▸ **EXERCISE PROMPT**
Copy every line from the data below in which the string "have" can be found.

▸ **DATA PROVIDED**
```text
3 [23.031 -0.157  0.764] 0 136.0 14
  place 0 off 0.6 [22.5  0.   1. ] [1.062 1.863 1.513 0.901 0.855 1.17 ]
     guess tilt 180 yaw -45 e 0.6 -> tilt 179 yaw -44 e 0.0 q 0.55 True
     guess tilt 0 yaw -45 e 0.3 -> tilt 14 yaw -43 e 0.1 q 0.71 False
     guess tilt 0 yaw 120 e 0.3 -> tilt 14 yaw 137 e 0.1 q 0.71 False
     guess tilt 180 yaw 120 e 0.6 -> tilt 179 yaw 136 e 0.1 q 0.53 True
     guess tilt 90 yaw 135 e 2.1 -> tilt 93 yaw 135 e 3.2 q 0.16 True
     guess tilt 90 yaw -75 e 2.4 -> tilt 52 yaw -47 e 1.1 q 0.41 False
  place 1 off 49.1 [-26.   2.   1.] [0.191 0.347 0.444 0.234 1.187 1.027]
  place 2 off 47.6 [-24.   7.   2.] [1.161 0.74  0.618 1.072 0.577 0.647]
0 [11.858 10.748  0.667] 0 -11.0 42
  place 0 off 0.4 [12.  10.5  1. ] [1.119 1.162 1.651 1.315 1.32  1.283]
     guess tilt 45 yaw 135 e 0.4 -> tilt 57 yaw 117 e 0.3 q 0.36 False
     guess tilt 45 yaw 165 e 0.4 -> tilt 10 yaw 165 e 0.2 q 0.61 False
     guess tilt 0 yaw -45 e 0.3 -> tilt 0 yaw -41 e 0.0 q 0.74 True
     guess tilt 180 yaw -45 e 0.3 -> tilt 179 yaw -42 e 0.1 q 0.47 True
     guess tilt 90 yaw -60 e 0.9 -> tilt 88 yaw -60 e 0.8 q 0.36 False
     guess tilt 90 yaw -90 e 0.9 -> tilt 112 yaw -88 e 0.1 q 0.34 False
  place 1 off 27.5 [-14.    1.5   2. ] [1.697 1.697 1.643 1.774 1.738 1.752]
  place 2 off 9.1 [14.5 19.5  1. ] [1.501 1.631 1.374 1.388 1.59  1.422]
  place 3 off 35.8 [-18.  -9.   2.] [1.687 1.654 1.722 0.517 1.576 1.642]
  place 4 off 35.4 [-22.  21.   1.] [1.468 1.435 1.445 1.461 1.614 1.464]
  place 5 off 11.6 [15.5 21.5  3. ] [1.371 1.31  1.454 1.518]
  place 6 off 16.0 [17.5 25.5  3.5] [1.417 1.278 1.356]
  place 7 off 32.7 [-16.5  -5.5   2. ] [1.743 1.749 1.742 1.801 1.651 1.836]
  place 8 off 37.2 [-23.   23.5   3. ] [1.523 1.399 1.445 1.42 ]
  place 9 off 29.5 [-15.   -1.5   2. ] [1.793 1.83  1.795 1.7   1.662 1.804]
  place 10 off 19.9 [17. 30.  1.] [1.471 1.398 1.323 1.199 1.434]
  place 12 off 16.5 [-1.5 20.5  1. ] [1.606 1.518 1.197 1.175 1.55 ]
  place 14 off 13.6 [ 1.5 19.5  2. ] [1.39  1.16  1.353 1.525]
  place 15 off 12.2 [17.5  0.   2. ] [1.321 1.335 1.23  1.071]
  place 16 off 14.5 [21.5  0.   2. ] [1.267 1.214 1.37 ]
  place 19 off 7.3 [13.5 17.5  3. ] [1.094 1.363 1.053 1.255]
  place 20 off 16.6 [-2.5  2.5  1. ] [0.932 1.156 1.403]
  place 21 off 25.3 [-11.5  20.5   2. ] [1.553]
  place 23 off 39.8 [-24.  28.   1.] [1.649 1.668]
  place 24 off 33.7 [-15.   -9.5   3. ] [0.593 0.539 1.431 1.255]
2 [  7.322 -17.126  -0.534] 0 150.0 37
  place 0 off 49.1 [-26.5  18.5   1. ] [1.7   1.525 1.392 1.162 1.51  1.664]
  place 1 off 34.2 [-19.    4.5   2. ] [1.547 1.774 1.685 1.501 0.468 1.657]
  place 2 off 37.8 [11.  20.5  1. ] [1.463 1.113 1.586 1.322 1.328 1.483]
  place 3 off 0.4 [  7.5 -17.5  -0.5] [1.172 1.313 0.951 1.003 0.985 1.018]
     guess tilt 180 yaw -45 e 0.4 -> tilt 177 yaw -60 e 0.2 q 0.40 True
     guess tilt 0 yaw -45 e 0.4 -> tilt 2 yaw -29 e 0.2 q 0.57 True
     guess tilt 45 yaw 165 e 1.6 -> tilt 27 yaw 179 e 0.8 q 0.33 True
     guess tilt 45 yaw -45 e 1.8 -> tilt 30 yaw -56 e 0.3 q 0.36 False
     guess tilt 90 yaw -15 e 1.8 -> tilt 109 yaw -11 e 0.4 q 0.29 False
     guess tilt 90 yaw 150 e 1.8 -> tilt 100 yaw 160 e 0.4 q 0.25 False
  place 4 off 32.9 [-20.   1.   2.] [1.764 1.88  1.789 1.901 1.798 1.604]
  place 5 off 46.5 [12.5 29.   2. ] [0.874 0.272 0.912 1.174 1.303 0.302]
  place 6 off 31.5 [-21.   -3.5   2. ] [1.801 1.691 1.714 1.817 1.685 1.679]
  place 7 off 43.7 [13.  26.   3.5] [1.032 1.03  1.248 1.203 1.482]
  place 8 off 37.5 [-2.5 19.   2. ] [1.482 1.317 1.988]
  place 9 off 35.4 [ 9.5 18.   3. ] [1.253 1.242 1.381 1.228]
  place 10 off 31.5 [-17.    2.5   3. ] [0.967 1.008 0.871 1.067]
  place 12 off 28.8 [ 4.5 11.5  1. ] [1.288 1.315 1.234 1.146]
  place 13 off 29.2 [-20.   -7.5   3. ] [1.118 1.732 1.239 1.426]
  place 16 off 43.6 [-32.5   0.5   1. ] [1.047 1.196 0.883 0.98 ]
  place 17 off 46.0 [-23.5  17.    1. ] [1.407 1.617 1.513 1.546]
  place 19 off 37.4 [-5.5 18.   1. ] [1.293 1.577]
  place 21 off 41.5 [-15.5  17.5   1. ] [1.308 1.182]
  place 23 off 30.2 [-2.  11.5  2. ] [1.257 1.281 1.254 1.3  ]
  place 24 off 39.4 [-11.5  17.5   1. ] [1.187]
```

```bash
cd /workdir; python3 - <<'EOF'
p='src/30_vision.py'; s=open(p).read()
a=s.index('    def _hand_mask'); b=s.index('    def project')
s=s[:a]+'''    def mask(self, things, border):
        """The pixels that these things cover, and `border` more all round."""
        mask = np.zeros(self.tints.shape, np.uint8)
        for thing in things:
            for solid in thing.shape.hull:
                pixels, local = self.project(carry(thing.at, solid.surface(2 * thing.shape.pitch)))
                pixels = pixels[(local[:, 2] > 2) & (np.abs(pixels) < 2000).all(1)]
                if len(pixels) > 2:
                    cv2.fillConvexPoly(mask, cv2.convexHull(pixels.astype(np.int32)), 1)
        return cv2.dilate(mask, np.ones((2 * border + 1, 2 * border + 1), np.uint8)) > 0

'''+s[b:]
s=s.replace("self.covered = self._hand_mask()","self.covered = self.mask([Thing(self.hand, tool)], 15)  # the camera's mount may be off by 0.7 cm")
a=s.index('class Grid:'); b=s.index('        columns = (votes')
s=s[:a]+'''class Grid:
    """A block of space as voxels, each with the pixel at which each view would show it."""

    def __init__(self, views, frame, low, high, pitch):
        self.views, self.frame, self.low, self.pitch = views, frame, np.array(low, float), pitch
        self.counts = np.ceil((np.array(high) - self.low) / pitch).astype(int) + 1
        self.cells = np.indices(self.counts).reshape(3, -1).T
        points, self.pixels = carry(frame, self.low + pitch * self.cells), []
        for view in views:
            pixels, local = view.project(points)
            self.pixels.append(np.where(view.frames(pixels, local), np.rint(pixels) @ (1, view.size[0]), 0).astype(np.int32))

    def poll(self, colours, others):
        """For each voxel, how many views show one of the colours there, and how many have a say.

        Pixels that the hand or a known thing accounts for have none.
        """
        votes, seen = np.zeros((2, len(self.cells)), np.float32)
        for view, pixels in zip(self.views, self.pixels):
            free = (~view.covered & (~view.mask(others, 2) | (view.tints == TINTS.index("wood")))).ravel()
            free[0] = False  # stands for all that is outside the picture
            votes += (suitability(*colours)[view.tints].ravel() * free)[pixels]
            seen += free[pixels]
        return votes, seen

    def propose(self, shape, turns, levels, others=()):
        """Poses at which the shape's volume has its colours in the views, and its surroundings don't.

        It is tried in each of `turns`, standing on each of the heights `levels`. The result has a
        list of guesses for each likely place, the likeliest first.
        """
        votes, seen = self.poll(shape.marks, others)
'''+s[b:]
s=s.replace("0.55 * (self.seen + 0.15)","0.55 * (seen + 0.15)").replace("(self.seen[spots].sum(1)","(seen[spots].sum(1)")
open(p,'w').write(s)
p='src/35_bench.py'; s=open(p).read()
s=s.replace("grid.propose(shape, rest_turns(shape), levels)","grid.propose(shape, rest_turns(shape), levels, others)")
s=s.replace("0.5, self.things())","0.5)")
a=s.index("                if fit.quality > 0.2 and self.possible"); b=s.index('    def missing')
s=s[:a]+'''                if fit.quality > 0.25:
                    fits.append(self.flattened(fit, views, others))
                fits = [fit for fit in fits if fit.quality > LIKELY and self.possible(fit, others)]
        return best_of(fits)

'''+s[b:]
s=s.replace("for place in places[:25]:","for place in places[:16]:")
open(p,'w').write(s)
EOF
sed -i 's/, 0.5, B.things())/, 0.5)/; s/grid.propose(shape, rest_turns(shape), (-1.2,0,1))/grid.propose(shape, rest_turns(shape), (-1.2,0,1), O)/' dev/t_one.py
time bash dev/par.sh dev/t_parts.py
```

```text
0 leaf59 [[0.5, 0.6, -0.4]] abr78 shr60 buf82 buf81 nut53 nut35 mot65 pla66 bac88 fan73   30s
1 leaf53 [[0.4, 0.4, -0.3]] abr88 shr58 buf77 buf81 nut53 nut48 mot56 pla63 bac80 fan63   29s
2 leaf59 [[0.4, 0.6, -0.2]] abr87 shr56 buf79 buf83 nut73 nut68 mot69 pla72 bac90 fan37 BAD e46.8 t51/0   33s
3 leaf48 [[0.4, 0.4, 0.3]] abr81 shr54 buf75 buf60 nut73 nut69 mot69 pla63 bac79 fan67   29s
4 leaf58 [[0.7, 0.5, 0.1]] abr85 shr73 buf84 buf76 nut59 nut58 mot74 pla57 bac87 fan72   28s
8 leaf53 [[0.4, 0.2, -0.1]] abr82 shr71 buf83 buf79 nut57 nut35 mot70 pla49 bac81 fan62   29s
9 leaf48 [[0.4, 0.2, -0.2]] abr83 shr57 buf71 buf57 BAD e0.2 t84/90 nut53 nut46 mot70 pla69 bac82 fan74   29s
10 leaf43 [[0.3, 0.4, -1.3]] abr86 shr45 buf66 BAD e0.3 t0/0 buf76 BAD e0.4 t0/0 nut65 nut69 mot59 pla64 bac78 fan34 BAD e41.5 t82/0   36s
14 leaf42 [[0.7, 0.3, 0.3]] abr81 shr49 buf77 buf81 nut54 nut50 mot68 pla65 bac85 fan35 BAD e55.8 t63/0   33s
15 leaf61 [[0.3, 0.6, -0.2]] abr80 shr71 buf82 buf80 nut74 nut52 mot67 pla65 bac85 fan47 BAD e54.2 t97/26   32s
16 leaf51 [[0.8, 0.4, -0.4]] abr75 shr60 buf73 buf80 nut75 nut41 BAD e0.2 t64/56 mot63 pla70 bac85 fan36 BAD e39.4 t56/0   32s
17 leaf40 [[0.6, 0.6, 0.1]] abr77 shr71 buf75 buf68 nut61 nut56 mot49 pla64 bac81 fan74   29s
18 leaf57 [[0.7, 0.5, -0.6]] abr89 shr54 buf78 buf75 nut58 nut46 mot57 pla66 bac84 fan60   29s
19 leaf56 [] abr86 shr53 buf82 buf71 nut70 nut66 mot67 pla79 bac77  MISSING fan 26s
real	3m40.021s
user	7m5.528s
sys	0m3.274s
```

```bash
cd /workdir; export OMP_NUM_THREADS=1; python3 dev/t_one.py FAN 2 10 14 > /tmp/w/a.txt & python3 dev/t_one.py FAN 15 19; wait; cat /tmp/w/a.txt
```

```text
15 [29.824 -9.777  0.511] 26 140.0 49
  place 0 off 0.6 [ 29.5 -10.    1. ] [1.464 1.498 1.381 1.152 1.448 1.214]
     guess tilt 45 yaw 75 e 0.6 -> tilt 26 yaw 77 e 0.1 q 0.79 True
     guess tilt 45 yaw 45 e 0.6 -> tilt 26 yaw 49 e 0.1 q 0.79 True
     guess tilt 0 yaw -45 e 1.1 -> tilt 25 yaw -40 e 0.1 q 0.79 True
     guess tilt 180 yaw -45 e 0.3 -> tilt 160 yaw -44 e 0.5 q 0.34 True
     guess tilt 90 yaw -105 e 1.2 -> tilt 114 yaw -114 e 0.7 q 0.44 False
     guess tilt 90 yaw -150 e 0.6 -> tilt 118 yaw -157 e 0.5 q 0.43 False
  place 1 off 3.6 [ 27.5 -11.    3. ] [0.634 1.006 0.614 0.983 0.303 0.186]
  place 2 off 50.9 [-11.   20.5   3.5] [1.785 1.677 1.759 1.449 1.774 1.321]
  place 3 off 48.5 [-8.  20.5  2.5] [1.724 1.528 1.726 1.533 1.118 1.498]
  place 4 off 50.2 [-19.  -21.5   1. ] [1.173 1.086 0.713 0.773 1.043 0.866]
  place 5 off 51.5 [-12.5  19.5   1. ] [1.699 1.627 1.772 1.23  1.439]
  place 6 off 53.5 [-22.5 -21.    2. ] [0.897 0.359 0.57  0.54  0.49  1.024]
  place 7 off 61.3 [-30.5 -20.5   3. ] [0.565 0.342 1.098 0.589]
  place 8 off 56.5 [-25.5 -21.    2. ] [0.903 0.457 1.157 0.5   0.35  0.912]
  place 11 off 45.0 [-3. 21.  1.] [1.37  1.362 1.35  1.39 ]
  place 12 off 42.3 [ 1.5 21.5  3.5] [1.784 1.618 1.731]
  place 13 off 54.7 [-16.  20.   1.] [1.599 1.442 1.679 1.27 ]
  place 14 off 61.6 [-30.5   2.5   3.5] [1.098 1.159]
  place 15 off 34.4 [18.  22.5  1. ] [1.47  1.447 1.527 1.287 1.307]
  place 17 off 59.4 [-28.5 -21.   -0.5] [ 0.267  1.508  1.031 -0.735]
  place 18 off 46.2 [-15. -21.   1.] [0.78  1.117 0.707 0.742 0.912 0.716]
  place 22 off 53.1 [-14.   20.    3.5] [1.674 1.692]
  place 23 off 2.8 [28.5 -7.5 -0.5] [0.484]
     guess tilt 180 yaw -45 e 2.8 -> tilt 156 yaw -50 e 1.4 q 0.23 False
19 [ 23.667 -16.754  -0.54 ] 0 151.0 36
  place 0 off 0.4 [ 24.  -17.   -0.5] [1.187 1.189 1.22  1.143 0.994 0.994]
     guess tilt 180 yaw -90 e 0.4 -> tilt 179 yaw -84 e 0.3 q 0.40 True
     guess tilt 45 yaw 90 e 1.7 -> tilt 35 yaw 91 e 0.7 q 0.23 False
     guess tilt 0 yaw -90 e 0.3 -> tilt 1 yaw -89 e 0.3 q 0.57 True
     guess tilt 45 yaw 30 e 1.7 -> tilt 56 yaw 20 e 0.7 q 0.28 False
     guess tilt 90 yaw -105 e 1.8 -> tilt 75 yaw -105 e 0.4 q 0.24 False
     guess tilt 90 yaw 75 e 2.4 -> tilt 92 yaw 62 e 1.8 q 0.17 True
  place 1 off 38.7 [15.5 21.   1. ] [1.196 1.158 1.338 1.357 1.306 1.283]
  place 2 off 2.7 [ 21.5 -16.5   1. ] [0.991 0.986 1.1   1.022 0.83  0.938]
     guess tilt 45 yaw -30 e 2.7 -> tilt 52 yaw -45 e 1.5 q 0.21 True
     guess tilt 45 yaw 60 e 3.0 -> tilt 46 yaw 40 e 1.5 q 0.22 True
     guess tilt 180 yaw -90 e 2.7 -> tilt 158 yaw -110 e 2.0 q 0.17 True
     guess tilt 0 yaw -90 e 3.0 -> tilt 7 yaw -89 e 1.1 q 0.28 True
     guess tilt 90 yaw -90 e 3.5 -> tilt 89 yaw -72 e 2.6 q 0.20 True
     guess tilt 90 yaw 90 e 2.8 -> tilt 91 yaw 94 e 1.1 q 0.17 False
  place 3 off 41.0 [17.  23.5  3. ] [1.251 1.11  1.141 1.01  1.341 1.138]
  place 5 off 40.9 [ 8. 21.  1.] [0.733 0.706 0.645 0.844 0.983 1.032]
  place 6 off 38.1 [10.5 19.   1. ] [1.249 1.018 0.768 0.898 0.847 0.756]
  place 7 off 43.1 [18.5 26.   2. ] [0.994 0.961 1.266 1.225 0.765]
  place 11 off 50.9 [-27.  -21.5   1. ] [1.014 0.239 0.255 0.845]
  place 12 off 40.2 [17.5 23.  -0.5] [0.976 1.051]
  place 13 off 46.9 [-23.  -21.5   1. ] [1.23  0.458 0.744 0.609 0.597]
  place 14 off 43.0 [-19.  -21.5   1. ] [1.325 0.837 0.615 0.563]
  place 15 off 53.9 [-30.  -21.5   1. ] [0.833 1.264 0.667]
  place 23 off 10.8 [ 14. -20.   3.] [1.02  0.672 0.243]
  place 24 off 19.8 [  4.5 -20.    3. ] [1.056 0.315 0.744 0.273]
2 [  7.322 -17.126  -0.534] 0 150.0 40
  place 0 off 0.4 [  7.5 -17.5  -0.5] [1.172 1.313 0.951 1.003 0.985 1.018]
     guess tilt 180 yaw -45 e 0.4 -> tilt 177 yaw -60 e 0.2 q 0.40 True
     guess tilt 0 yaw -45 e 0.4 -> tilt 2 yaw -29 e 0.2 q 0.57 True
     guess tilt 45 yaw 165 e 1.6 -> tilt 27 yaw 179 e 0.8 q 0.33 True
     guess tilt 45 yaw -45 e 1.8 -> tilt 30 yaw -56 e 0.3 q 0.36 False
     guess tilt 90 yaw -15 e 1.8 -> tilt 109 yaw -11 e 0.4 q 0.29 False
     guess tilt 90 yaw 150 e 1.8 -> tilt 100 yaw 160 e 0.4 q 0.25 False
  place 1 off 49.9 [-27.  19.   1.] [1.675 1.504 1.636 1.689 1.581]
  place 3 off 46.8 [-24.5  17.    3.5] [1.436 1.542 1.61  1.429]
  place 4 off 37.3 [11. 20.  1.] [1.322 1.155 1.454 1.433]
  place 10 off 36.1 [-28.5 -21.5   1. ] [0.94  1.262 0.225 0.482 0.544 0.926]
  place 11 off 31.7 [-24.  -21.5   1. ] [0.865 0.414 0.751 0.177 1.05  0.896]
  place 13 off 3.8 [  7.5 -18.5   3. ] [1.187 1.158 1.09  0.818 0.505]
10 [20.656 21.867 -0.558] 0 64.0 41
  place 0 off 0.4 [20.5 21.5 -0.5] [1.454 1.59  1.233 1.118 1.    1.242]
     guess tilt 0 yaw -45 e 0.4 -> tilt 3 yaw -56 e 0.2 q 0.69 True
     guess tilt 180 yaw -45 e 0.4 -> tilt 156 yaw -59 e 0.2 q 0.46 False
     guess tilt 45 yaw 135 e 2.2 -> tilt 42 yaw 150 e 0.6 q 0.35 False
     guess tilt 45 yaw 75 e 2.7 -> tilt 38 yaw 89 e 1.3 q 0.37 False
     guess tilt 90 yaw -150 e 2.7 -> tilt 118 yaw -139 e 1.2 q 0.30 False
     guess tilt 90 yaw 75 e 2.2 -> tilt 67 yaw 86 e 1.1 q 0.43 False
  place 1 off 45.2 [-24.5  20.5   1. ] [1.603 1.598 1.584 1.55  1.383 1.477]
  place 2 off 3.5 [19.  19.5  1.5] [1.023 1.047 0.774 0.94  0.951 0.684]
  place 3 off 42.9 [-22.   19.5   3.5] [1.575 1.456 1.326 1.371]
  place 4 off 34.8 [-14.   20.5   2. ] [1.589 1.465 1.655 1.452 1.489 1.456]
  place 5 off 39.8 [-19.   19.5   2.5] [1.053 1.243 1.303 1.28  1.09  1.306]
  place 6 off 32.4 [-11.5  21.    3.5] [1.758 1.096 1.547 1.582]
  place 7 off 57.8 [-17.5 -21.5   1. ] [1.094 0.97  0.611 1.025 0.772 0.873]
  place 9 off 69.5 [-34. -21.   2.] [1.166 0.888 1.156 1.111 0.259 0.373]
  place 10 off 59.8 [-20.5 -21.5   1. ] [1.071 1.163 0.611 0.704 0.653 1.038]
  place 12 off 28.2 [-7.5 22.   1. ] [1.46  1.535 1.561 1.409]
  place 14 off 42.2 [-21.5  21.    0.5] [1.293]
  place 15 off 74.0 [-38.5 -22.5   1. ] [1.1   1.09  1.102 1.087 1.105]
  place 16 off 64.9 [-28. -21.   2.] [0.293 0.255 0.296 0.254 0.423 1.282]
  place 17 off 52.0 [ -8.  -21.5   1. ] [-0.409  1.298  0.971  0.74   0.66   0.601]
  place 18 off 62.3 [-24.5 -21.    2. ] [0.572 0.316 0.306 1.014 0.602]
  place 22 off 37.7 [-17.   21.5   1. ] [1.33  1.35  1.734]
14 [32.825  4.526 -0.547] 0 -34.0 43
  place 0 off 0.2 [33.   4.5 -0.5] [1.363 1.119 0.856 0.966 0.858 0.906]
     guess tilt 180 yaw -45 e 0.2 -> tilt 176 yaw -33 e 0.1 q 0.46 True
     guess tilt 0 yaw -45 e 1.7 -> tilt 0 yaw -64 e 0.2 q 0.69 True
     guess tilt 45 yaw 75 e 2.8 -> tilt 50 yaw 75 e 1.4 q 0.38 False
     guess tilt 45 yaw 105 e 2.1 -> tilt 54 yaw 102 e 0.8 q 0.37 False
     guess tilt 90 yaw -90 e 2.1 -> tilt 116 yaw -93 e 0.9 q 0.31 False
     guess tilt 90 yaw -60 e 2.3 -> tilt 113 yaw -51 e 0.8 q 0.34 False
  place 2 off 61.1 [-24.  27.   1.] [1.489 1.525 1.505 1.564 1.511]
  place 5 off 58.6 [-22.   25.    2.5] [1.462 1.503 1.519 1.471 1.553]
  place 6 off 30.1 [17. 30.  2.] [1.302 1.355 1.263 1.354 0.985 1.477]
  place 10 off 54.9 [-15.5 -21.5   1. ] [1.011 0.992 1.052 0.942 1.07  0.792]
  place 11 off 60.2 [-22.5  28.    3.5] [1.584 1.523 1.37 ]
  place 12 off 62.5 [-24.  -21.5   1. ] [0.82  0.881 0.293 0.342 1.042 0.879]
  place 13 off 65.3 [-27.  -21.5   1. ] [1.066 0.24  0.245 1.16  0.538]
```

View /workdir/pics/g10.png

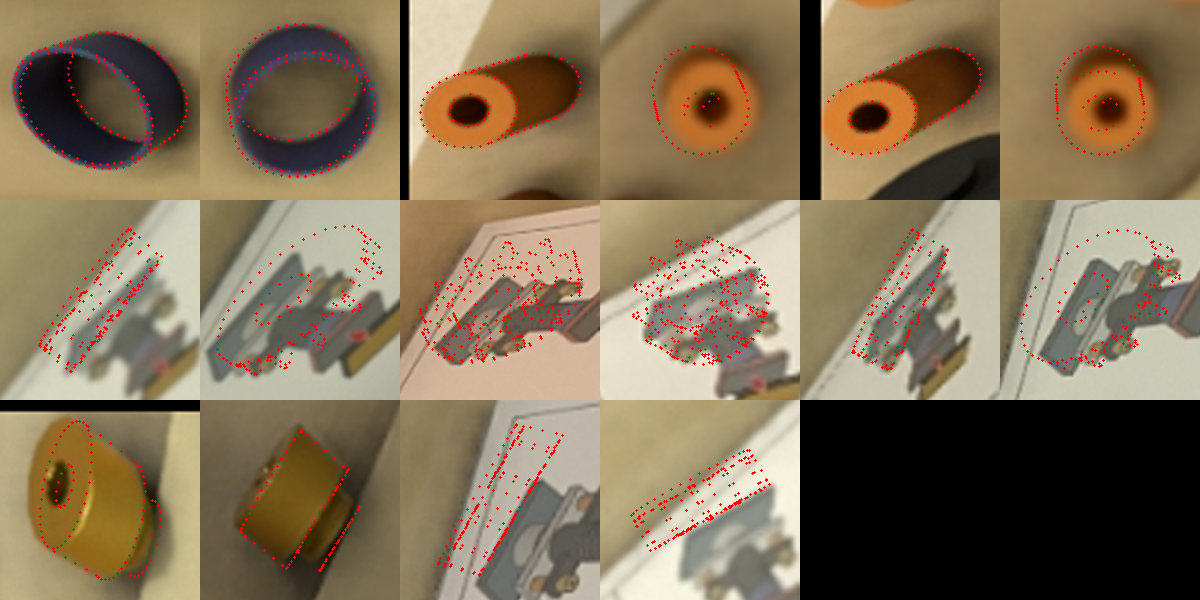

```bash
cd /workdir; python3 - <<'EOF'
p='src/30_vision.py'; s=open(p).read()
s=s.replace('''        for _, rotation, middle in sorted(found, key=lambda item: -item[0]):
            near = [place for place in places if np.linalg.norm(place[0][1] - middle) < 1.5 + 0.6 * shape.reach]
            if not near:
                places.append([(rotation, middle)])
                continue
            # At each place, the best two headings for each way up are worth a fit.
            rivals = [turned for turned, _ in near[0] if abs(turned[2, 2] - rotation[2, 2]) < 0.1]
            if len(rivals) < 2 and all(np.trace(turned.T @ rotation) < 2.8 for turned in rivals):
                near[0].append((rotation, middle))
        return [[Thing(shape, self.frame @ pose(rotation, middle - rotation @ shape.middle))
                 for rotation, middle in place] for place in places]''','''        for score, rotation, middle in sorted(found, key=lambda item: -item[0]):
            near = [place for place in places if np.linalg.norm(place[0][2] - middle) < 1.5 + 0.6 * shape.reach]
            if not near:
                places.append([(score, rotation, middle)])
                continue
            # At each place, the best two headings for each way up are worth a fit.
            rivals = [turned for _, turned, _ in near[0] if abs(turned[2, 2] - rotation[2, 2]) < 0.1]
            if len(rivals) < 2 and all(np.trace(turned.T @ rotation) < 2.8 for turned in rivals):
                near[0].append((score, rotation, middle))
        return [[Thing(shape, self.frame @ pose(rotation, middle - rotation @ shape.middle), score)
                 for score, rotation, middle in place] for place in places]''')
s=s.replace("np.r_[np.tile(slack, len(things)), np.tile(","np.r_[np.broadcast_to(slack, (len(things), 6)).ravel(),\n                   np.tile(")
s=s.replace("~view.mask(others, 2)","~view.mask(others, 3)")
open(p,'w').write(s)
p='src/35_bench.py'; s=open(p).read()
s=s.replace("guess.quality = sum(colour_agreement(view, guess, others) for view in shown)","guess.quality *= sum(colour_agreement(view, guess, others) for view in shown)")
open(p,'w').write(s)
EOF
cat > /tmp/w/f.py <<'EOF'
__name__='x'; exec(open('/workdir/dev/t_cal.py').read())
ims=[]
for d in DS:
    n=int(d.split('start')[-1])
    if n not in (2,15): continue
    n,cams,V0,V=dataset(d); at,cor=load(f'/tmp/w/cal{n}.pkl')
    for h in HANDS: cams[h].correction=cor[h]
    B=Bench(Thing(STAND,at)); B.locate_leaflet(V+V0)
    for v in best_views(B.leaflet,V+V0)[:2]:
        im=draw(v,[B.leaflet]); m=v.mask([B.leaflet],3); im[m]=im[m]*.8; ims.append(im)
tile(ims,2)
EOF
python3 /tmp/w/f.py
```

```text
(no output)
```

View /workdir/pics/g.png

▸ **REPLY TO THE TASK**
        """For each voxel, how many views show one of the colours there, and how many have a say.
        Pixels that the hand or a known thing accounts for have none.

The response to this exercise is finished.